Of the eight actual SDB bidders in the prior procurement, not one firm submitted a responsive bid. Thus, in accordance with DFARS Sec. 219.502- 72(c), the contracting officer did not have to presume that there would be two responsible SDB concerns that would bid on the present procurement. Further, no responsibility determinations were made with regard to any of the SDB bidders on the prior procurement and there is nothing in the record to show that the contracting officer should have known from other factual information that any of the known SDBs were responsible sources. On the contrary, the fact that none of the competing SDBs was able to submit an adequate bid guarantee suggested that they lacked the financial capacity to perform, that is, that they are not responsible. See Commercial Energies, Inc., B-234789, July 12, 1989, 89-2 CPD Para. 40. Concord also requests costs, including legal fees, incurred in the preparation of the protest.

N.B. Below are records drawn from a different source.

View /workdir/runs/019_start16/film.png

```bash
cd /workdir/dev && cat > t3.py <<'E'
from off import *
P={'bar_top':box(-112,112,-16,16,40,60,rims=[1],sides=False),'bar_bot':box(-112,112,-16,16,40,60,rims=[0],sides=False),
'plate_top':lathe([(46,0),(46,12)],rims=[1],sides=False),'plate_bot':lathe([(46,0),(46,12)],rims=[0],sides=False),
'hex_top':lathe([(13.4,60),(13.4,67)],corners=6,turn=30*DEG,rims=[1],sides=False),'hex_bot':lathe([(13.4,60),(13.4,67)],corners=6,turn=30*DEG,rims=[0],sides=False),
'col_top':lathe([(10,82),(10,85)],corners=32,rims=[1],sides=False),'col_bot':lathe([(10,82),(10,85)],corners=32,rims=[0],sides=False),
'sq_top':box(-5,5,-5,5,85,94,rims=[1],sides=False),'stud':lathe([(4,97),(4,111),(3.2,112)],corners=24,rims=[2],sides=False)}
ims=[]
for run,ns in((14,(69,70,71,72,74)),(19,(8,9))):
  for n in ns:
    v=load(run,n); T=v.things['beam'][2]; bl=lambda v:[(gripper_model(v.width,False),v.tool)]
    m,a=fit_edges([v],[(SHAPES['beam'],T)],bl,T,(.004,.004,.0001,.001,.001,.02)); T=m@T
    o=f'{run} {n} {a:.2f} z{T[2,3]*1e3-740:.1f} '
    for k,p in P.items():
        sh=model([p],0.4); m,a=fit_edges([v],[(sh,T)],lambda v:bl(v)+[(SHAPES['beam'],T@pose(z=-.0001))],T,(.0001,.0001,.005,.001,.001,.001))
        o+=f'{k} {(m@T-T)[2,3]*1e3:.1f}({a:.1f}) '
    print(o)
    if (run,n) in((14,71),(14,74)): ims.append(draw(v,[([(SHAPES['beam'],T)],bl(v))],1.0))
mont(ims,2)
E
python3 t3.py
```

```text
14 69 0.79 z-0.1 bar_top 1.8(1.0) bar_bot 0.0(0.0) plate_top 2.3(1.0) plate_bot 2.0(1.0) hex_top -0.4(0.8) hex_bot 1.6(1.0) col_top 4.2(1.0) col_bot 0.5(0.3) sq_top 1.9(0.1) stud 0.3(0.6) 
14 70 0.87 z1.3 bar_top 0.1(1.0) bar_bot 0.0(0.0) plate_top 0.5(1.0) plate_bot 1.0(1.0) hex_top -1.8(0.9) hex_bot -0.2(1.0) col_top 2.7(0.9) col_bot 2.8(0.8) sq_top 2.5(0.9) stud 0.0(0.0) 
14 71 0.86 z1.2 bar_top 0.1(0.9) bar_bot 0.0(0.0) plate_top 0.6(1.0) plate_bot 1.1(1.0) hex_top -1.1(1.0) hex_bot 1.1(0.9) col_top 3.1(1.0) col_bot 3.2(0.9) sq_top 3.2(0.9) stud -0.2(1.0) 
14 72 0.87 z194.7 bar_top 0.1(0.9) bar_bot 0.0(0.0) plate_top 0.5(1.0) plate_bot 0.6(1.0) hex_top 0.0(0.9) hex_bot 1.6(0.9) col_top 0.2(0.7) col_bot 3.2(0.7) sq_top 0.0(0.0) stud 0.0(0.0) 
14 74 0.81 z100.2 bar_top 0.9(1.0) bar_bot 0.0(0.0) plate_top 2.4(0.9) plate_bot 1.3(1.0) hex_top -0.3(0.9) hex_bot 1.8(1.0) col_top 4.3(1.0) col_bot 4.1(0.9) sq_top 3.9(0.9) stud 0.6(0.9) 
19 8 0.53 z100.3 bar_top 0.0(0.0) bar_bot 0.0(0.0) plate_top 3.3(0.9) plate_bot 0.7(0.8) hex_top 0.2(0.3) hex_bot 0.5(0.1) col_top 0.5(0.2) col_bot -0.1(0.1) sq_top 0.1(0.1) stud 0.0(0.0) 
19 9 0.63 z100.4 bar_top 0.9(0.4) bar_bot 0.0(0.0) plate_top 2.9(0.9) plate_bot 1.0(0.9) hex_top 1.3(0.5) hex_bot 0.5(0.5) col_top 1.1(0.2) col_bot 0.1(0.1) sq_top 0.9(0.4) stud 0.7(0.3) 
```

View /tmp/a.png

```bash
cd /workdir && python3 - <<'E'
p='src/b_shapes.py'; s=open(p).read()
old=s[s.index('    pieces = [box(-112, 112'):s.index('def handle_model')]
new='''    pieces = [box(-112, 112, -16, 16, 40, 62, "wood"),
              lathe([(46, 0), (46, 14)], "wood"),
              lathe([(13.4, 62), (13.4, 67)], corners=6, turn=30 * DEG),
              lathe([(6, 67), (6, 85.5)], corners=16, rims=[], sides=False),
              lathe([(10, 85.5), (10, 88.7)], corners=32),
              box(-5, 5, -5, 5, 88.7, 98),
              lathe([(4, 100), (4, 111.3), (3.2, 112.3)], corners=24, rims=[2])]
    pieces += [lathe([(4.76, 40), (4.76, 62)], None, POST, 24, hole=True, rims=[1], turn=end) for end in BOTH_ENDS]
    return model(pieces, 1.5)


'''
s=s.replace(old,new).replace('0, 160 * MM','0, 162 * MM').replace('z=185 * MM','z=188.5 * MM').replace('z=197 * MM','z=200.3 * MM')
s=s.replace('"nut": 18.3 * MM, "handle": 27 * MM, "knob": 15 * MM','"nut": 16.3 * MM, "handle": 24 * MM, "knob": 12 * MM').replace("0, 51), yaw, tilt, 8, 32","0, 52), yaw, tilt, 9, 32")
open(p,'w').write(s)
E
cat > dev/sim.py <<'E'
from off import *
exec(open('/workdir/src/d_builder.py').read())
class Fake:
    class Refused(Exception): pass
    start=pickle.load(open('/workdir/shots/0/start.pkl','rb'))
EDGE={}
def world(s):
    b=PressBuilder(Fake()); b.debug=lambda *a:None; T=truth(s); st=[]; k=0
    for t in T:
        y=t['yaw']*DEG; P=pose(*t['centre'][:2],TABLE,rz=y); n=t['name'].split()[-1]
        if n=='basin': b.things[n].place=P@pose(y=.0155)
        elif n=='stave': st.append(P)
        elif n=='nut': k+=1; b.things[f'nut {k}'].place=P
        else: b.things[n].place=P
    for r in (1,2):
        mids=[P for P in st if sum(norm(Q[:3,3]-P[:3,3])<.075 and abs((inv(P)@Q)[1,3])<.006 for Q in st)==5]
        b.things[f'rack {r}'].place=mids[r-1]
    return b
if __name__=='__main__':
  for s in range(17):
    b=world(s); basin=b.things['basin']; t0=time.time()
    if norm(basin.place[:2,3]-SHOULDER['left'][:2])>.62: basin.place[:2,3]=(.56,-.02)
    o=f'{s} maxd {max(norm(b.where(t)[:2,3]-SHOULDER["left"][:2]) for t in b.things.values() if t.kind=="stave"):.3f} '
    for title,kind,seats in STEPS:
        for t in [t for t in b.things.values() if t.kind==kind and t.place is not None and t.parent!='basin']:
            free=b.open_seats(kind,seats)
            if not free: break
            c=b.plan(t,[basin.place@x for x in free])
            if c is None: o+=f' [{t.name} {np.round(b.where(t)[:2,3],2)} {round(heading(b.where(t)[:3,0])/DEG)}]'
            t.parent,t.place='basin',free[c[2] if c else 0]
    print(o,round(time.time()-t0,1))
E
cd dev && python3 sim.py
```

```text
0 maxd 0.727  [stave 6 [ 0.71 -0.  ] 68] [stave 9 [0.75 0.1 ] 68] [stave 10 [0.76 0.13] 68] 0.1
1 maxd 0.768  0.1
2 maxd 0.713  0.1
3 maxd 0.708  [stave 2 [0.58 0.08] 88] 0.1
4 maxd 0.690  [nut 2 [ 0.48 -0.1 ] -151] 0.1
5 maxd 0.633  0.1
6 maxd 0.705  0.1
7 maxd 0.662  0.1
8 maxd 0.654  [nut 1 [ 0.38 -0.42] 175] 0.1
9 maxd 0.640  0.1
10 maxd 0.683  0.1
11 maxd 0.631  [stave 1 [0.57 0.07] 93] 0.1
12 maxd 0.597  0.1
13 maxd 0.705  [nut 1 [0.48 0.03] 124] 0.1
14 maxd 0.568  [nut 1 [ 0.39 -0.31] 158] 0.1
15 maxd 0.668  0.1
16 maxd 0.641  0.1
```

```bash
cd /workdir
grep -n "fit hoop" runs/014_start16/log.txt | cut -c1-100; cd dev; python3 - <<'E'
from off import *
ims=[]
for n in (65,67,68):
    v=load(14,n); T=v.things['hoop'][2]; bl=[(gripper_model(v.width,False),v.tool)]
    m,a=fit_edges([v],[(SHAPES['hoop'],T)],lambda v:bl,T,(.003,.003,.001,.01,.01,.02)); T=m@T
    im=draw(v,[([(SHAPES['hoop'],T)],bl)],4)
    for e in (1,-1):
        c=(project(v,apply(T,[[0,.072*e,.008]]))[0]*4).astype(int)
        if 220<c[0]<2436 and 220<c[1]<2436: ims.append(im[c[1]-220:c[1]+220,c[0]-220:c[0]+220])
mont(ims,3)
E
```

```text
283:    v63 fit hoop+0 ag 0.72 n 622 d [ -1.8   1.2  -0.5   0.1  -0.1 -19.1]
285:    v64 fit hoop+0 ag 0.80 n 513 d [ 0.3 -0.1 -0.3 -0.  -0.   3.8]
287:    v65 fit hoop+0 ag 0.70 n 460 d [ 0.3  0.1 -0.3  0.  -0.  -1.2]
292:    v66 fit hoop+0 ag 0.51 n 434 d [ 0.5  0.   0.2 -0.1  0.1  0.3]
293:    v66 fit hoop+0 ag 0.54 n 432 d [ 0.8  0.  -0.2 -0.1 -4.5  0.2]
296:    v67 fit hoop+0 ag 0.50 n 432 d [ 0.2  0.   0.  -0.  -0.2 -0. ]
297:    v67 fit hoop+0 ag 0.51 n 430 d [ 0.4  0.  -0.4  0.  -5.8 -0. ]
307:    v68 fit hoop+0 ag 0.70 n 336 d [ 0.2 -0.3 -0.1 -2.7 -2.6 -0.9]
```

Our Bid Protest Regulations provide for the recovery of costs only where a protest is found to have merit. 4 C.F.R. Sec. 21.6(d) (1990). Since we find the determination of Concord's bid as nonresponsive and the cancellation and resolicitation on an unrestricted basis to be proper, there is no legal basis for recovery of protest costs.

TLC Sys., B-226531.2, supra.

The protest and claim are denied.

/1/ The rejection of the low bid submitted by Design for Health, Inc. was the subject of a protest which was denied. Design for Health, Inc., B-239730, Sept. 14, 1990, 69 Comp.Gen. ***, 90-2 CPD Para. 213.

/2/ The bid guarantee provided by Concord consisted of a $30,000 cashier's check, an $80,000 check from Broadcast Capital Corporation, a $50,000 check from Concord Analysis and a check for $120,000 from the Franklin Money Fund drawn on Concord's account. These checks were cashed by the agency the day after bid opening and placed in a non interest bearing account.

/3/ The protester contacted the agency representative named in both the solicitation and the synopsis printed in the Commerce Business Daily. Although the protester believed that the representative was the contracting officer, this representative was, in fact, the contract specialist.